The compass is rules-based, but isn’t a rigid set of rules, but is designed to be nimble, adaptive, and human-based decision-making. It is the perfect response not just to the potential regulatory and legal risks and liabilities associated with applying consumer data to marketing, but is a perfect Madison Avenue answer to critics of “Surveillance Capitalism.”

Importantly, the compass isn’t just a feel-good system for doing the right thing, but also enables GroupM’s people to do things right.

Among other things, it acknowledges that there are times when acquiring and storing data isn’t just unnecessary, but is a drain on manpower and system resources.

GroupM’s framework took on even more life in April with the unveiling of its “Media Decarbonization Program,” which included a WPP commitment to neutralize its own operational carbon footprint by 2025, and its entire supply chain by 2030.

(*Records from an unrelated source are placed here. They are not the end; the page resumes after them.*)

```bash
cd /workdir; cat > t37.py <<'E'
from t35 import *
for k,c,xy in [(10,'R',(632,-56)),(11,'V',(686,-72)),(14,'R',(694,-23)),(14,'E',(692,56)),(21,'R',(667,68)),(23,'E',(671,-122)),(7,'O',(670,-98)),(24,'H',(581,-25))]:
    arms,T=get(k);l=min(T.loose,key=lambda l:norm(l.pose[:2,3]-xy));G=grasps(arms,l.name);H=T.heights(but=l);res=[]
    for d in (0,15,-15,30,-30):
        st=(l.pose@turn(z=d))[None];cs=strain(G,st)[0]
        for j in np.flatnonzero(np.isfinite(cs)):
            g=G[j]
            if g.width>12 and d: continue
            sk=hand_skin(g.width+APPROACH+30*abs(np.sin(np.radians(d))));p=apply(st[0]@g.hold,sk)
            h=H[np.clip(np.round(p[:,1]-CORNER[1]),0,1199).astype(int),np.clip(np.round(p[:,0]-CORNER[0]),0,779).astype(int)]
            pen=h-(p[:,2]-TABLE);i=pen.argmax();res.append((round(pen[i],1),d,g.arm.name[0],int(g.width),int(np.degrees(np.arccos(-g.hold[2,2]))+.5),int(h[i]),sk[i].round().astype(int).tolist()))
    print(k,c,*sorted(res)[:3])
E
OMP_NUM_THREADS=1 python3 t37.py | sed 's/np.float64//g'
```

As part of it, GroupM vowed to become the first media holding company to commit to complete media decarbonization within the next eight years.

Like other agency advertising and media decarbonization initiatives, the program includes development of proprietary carbon calculators enabling planners, buyers, strategists and others to understand what the explicit carbon footprint of their campaigns actually are, and how best to offset them.

Part of GroupM’s mission for 2022 is to embed these calculators directly with its media partners and to provide them with incentives for embracing them. It takes the concept of “brand safety” filters routinely utilized by agencies and their media partners, and applies them to make the world a safer place by reducing the direct carbon footprint of advertising and media.

In May, GroupM expanded its framework to tackle diversity, equity and inclusion, launching its “Media Inclusion Initiative,” a multi-pronged approach by GroupM to support diversity and inclusion in media, including explicitly boosting investment in Black-owned media properties and supporting the development of diverse content creators. Importantly, GroupM put its clients’ money where its mouth is, securing commitments from them to invest at least 2% of their ad budgets in incremental spending on Black-owned media properties.

“I love our clients who are likewise managing their own challenges,” said GroupM Global CEO Christian Juhl, when asked what he is most proud of accomplishing over the past year. “They represent some amazing brands and they have stuck with us.”

Not surprisingly, Juhl is also most proud of his worldwide team, which responded during the COVID-19 pandemic by adapting to new ways of working and servicing their clients’ businesses.

“And that’s up to and including today, what with the Omicron variant and being forced to work from home yet again,” Juhl noted at year-end 2021, adding: “There’s a lot of uncertainty. With that comes new business.”